Do cops "distribute" drugs by "planting" them?



Chief Judge Sutton issued an interesting concurrance today, in his own majority opinion in United States v. Michael Wallace, to "acknowledge some uncertainty" about whether "planting drugs counts as distributing them." 

The case involved the conviction of Michael Wallace, a former Kentucky constable, who received nearly 12 years in federal prison for conspiring to violate people's civil rights and for possessing meth with intent to distribute it. The drug crime was the primary focus on appeal because it came with higher sentencing penalties. 

Wallace didn't plan to sell drugs. Instead, prosecutors charged Wallace with a pattern of planting meth to drum up fake criminal charges. Nonetheless, the Sixth Circuit upheld Wallace's convictions, finding sufficient evidence that he distributed drugs by unlawfully planting them on citizens.

In his concurrence from his own opinion, Chief Judge Sutton expounded on the "distribute" versus "plant" question. He observed that the court didn't need to address the issue because Wallace did not challenge this interpretation of the statute, which is supported by United States v. Cortes-Caban, 691 F.3d 1 (1st Cir. 2012), and United States v. Figueroa, 729 F.3d 267 (3d Cir. 2013)

But Judge Sutton emphasized reasons to push back on this interpretation, based on statutory context and ambiguity in the term "transfer." He emphasized that the drugs laws are intended to target detrimental effects of drugs on health and general welfare, and that "drugs can do little harm without a recipient." So, he reasoned, "speaking of temporarily 'transferring' drugs by planting them seems as strange as 'using' a cane by hanging it in the hall." 

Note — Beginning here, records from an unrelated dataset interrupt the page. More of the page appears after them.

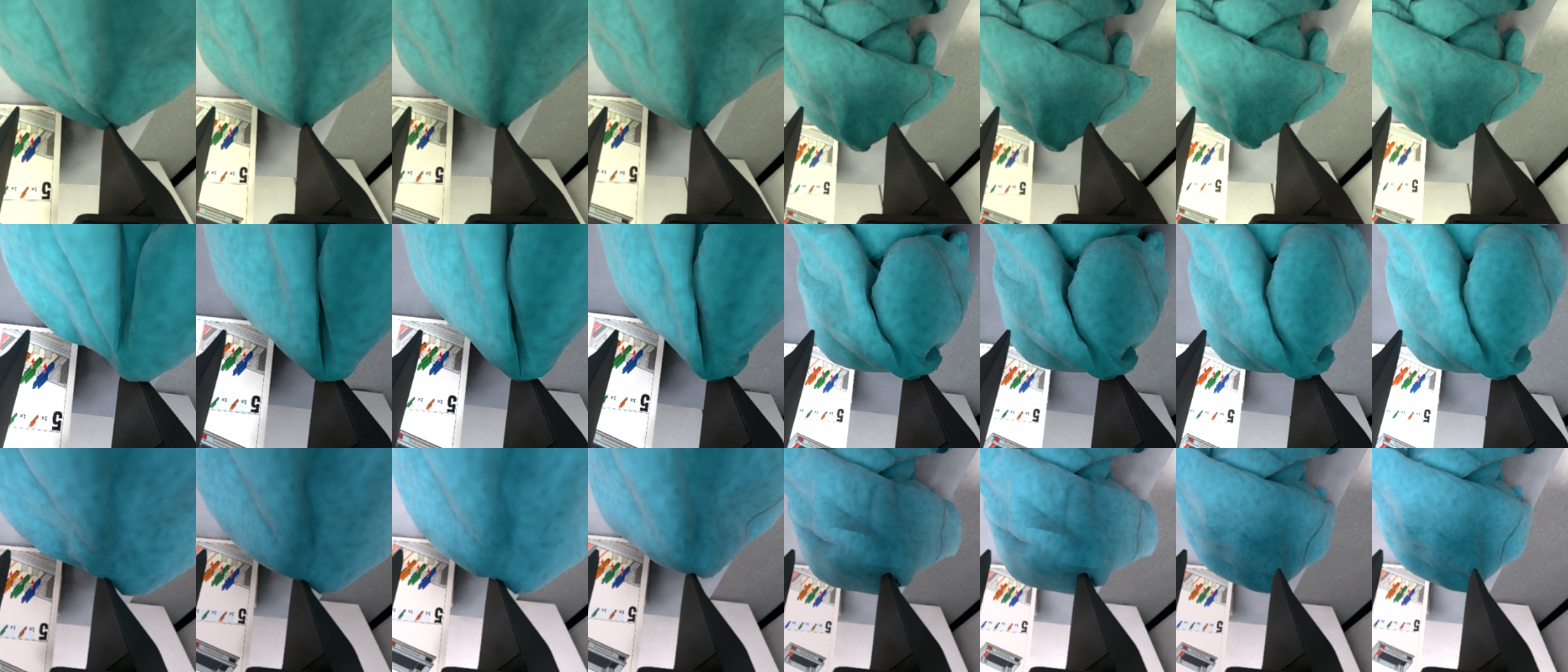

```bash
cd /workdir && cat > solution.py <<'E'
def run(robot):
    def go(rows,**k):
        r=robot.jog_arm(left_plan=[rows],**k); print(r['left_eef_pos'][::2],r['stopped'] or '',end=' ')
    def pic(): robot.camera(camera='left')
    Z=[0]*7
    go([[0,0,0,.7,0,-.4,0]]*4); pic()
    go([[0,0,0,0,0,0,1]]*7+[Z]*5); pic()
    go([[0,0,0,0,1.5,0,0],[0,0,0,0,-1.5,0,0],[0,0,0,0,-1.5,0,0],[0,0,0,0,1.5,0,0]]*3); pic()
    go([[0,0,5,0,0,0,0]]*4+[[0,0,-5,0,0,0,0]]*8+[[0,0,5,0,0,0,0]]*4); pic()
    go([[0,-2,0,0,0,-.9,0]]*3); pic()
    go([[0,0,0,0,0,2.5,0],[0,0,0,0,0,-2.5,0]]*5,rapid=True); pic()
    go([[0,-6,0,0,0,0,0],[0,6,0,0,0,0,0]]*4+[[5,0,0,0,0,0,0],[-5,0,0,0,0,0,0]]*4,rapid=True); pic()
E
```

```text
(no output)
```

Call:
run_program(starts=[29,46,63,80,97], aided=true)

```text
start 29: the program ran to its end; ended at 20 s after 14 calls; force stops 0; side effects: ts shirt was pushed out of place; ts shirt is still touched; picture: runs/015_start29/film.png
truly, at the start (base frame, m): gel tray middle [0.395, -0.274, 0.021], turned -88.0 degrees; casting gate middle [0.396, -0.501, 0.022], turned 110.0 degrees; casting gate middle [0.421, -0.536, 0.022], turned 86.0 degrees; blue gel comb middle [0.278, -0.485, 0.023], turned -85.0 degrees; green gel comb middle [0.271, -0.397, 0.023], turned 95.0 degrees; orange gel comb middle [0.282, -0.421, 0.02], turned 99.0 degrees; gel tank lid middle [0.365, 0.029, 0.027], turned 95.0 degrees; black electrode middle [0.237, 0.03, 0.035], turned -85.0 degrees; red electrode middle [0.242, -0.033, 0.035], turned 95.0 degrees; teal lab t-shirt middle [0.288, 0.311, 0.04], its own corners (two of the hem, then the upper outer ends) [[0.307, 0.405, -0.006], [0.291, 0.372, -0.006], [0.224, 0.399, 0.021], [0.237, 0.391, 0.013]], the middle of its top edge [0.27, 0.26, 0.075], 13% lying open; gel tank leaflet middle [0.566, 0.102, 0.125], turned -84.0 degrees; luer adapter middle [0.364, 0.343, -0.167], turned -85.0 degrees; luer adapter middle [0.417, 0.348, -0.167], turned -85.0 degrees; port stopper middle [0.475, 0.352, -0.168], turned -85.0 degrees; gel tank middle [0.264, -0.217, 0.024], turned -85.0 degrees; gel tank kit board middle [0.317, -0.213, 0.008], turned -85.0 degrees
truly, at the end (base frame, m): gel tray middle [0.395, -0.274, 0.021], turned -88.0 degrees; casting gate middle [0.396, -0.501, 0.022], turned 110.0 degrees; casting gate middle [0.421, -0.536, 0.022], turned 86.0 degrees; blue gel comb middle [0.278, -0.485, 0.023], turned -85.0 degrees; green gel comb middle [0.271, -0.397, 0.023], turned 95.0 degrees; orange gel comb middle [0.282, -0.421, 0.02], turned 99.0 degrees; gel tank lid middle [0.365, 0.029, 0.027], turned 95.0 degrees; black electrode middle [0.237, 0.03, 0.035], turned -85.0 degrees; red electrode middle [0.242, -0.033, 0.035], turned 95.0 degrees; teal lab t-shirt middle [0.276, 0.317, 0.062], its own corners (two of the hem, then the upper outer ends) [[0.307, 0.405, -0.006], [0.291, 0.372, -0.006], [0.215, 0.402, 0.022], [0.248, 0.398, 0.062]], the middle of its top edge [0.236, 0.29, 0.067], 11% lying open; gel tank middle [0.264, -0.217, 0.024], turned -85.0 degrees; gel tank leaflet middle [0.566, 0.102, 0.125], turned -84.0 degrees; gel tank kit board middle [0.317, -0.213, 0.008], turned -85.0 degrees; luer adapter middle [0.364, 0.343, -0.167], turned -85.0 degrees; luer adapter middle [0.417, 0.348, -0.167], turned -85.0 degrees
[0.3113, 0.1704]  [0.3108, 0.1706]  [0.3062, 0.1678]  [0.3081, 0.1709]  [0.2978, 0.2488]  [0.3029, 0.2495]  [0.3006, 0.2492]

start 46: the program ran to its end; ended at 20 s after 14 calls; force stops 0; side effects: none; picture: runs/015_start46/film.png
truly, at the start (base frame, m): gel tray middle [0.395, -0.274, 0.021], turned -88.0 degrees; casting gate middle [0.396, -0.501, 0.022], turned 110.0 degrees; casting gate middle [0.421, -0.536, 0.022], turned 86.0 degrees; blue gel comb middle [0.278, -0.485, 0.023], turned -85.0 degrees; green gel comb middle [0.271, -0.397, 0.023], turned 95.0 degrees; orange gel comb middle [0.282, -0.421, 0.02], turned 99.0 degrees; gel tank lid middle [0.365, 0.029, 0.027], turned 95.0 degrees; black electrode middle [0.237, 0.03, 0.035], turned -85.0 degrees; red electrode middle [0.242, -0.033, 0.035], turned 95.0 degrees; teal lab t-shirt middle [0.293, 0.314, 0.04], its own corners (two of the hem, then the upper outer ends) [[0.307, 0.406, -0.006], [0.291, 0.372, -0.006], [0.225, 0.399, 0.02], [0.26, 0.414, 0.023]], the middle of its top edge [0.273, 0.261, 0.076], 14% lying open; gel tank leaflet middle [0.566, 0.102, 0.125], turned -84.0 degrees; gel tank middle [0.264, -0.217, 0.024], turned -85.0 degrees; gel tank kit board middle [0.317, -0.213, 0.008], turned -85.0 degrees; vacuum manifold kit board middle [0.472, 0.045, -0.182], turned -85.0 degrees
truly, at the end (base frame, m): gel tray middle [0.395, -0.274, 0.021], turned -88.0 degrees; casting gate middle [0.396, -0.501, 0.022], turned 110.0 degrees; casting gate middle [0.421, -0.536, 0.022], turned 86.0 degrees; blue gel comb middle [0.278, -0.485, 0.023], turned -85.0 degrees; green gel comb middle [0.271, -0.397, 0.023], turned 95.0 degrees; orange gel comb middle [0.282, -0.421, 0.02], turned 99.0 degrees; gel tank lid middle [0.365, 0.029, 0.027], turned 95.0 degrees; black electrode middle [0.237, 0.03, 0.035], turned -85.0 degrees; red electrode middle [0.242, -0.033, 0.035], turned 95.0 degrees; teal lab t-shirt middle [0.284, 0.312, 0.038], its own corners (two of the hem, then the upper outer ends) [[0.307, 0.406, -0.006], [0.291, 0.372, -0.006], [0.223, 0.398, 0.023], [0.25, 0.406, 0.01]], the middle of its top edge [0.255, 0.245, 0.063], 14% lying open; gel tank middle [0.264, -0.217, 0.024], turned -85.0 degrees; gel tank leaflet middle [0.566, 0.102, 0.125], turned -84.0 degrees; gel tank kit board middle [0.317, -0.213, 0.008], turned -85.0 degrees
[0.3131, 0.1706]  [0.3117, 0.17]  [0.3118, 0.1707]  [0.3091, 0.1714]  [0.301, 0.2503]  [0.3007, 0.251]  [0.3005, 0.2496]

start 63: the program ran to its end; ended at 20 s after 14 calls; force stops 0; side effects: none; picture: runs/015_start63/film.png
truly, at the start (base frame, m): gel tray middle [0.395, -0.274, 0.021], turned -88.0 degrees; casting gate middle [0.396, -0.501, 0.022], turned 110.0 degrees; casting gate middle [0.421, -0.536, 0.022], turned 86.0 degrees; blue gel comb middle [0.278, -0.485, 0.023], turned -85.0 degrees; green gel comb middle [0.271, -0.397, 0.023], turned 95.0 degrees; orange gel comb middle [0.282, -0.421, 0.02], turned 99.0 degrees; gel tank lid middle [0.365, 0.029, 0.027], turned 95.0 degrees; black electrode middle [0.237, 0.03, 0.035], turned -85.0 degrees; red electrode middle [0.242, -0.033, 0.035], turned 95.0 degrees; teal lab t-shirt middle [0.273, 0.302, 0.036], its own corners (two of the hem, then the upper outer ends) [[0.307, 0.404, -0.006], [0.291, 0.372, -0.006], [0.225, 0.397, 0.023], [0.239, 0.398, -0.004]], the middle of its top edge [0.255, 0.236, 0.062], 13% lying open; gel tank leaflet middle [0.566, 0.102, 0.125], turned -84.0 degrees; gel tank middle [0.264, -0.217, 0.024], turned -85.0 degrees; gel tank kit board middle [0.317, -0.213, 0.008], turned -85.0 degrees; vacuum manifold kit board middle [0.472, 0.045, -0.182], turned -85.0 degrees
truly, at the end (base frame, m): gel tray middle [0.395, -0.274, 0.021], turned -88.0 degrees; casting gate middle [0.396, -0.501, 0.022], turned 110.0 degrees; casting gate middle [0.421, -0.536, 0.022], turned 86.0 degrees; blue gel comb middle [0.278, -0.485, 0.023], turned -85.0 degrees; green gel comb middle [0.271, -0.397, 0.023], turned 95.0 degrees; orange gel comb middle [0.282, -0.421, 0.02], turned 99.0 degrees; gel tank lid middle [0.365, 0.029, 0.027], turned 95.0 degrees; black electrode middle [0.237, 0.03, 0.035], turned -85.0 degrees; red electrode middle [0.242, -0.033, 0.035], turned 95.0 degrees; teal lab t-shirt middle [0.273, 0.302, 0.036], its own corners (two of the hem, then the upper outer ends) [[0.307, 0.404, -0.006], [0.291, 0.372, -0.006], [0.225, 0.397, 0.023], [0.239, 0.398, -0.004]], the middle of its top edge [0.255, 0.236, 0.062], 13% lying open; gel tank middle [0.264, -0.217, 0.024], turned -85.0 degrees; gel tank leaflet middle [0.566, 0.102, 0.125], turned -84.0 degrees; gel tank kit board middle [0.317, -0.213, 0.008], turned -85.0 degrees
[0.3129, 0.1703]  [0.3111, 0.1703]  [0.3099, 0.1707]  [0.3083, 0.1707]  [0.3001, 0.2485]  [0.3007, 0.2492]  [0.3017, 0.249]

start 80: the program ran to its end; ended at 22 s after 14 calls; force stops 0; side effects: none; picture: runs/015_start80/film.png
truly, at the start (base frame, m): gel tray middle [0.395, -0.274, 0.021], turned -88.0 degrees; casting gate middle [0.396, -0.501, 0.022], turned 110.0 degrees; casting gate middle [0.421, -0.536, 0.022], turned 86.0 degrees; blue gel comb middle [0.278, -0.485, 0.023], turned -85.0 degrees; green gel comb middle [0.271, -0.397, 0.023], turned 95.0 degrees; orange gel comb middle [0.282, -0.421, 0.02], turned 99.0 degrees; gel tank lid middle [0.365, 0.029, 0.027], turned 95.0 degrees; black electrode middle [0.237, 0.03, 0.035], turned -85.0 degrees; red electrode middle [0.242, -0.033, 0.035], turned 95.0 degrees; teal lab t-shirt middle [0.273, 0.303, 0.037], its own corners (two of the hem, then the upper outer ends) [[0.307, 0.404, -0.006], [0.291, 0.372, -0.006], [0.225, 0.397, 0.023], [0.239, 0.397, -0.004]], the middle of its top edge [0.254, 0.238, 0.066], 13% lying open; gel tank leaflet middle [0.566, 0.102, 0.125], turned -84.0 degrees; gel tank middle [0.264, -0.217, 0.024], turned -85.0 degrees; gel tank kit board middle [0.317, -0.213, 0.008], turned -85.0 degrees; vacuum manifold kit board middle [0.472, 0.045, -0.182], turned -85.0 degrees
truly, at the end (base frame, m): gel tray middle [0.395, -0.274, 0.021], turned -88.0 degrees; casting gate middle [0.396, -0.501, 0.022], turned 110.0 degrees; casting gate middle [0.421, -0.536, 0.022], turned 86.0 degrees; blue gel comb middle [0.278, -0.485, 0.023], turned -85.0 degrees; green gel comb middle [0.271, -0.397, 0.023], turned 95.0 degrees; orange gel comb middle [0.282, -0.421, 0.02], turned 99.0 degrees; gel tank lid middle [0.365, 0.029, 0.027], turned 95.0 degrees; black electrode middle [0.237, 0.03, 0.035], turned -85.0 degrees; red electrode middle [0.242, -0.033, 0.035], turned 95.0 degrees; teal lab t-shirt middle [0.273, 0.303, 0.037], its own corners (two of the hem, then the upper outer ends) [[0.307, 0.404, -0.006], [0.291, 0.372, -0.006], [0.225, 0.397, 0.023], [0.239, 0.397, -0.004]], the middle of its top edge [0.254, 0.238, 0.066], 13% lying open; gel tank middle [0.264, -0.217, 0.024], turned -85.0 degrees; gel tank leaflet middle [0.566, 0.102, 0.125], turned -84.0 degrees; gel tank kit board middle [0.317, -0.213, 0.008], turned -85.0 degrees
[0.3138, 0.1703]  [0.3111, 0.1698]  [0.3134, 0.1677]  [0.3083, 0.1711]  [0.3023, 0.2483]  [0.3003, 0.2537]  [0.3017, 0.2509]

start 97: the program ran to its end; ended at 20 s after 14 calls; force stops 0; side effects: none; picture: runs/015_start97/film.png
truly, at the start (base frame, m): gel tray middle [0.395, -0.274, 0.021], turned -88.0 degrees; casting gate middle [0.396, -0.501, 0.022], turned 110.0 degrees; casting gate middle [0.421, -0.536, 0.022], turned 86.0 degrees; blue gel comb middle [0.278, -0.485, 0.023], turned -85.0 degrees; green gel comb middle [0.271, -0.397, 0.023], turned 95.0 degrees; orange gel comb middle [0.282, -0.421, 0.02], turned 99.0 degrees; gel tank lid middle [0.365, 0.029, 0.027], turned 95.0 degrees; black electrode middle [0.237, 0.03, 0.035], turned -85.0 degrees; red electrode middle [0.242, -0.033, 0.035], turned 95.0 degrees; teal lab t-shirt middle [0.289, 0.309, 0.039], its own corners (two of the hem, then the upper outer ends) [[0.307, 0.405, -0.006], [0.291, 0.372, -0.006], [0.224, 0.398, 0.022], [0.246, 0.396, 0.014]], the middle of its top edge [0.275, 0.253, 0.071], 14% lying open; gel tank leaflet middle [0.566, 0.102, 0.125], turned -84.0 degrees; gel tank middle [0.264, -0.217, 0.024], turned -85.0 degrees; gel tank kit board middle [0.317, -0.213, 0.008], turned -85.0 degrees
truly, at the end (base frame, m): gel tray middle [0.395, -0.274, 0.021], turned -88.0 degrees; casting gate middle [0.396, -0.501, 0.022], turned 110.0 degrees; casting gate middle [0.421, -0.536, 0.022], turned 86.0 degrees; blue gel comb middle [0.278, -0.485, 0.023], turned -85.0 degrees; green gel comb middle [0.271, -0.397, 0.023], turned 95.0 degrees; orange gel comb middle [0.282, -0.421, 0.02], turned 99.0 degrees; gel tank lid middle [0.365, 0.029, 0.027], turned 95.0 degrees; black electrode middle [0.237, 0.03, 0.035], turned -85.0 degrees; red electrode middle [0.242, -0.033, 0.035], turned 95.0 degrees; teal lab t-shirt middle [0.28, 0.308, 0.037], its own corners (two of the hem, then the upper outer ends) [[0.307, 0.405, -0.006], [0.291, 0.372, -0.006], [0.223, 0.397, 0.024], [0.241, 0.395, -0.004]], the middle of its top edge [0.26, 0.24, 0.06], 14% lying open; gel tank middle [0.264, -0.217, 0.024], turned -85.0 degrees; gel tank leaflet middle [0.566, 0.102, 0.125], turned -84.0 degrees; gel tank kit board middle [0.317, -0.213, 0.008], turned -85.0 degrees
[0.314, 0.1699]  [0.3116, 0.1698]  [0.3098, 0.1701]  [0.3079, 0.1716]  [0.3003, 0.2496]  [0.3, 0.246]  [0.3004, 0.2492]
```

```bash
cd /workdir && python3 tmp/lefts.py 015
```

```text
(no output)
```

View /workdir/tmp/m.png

Judge Sutton added that the "statutory distinction between distribution and simple possession also lends support to a more limited reading of 'transfer,' one that requires an intended conveyance between two parties." He reasoned as follows:
Addicts invariably move their drugs between the moment of purchase and the moment of consumption. Yet few would say that a drug user is engaged in a distribution when he 'moves' drugs from his right pocket to his left or returns home with drugs after a purchase. If merely 'disposing of' drugs counts as a distribution, moreover, that would convert a possession crime into a distribution crime when a defendant flushes drugs down a toilet or throws them into a lake while fleeing the police. 
Planting drugs would still be a civil-rights-violation crime, but the sentencing guidelines for those crimes is generally lower than for drug crimes. Judge Sutton ended with a call for a "careful examination" of this issue "if the government opts to seek further convictions under this broad interpretation of the drug distribution laws."

Also of note: The Sixth Circuit upheld an enhancement for using firearms in connection with his drug crime. Wallace argued that he possessed guns for his work in law enforcement. But the court recognized that "it would be strange for us to say, as we frequently do, that guns facilitate run-of-the-mine crimes by traditional drug distributors yet for us to be unwilling to follow the same logic when the shoe is on the other foot—when guns are used to facilitate atypical crimes by law enforcement officers bent on planting drugs on unsuspecting citizens."